There are several types of smell disorders depending on how the sense of smell is affected. People who have smell disorders experience either a loss in their ability to smell or changes in the way they perceive odors.
Some people have hyposmia, which occurs when their ability to detect odor is reduced. This smell disorder is common in people who have upper respiratory infections or nasal congestion. This is usually temporary and goes away when the infection clears up.
Other people can’t detect odor at all, which is called anosmia. This type of smell disorder is sometimes the result of head trauma, usually from an automobile accident. It can sometimes be caused by aging. In rare cases, anosmia is inherited.

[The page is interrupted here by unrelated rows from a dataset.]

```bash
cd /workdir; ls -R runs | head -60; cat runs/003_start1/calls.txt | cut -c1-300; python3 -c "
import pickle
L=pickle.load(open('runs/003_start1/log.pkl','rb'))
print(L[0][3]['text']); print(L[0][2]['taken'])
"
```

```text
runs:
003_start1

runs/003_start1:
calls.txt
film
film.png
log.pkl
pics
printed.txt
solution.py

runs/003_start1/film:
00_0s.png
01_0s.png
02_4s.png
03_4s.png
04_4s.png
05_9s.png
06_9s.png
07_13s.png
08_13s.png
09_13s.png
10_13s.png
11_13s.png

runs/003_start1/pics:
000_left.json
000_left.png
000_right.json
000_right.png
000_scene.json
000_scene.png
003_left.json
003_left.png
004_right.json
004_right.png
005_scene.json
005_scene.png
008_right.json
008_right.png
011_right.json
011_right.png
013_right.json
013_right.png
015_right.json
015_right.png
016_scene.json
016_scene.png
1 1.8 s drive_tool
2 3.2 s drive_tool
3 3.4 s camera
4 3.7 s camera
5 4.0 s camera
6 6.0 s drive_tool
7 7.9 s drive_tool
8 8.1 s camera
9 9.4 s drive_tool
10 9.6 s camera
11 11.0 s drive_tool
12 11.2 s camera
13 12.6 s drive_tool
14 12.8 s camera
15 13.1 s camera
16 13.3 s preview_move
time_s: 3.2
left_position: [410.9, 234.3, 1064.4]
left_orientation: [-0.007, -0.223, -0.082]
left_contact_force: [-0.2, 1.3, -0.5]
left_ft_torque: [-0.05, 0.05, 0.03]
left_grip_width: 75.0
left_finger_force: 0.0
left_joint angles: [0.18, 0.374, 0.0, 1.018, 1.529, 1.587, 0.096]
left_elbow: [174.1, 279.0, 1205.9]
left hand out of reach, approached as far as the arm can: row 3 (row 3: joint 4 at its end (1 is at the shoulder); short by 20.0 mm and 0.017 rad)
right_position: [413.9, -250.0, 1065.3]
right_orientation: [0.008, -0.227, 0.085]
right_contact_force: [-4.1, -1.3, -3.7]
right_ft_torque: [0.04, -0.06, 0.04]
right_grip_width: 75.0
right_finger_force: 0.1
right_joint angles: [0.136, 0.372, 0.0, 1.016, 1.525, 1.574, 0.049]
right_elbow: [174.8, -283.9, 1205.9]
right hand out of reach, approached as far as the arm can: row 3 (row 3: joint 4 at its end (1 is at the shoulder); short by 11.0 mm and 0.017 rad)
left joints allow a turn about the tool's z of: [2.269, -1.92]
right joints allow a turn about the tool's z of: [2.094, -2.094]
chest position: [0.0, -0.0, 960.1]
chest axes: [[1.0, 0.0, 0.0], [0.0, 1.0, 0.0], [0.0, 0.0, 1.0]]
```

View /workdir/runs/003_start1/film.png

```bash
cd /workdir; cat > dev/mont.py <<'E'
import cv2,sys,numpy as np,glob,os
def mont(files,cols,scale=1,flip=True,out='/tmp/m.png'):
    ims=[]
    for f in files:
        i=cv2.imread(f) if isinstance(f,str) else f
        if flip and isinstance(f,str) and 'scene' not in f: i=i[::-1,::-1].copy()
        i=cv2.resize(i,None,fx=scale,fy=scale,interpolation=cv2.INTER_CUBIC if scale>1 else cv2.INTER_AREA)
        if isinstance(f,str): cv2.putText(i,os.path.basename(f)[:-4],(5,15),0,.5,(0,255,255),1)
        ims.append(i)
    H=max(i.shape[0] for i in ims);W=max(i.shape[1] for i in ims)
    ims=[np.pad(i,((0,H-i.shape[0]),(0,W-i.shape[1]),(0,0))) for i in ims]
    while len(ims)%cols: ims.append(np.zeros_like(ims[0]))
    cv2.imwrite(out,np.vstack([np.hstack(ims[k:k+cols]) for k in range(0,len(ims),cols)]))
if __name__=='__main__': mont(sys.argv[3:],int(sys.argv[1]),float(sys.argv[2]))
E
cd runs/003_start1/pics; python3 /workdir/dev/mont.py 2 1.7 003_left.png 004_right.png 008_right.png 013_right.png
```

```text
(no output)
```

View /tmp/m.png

Sometimes a loss of smell can be accompanied by a change in the perception of odors. This type of smell disorder is called dysosmia. Familiar odors may become distorted, or an odor that usually smells pleasant instead smells foul. Sometimes people with this type of smell disorder also experience headaches, dizziness, shortness of breath, or anxiety.
Still others may perceive a smell that isn’t present at all, which is called phantosmia.
If you think you have a problem with your sense of smell, try to identify and record the circumstances surrounding it. Ask yourself the following questions:
• When did I first become aware of it?
• Did I have a cold or the flu?
• Did I have a head injury?
Ask yourself these questions:
• Was I exposed to air pollutants, pollens, danders, or dust to which I might be allergic?
• Is this a recurring problem?
• Does it come at any special time, like during the hayfever season?
Bring this information with you when you visit your physician. Also, be prepared to tell him about your general health and any medications you are taking. The correct diagnosis by a trained health professional can provide reassurance that your problem with smell is not imaginary.
Your doctor may refer you to an otolaryngologist, or specialist in diseases of the ear, nose, and throat. After a complete medical history and physical examination, your doctor may run special tests to determine the extent and nature of your smell disorder.
Some tests measure the smallest amount of odor you can detect. You also may receive an easily administered “scratch and sniff” test — that is commercially available to doctors — to determine how well you can identify various odors from a list of possibilities.
Your doctor may ask you to compare the smells of different chemicals, or to indicate how much the intensity of the smell grows when its chemical concentration is increased. By using these tests, your doctor can determine if you have hyposmia, anosmia, or another type of smell disorder.
In some cases, your doctor may need to perform a nasal examination with a nasal endoscope, an instrument which illuminates and magnifies the areas of the nose where the problem may exist. This test can help identify the area and extent of the problem and help your doctor select the right treatment.
If your doctor suspects that the nerves of smell or other parts of the nose and head that can’t be seen by an endoscope are involved, he or she may order an X-ray, usually a CAT scan, to look further into the nose and sinuses.
If you think you have a smell disorder, see your doctor. Diagnosis of a smell disorder is important because once the cause is found, your doctor may be able to treat your smell disorder. Many types of smell problems are reversible, but if they are not, counseling and self-help techniques may help you cope.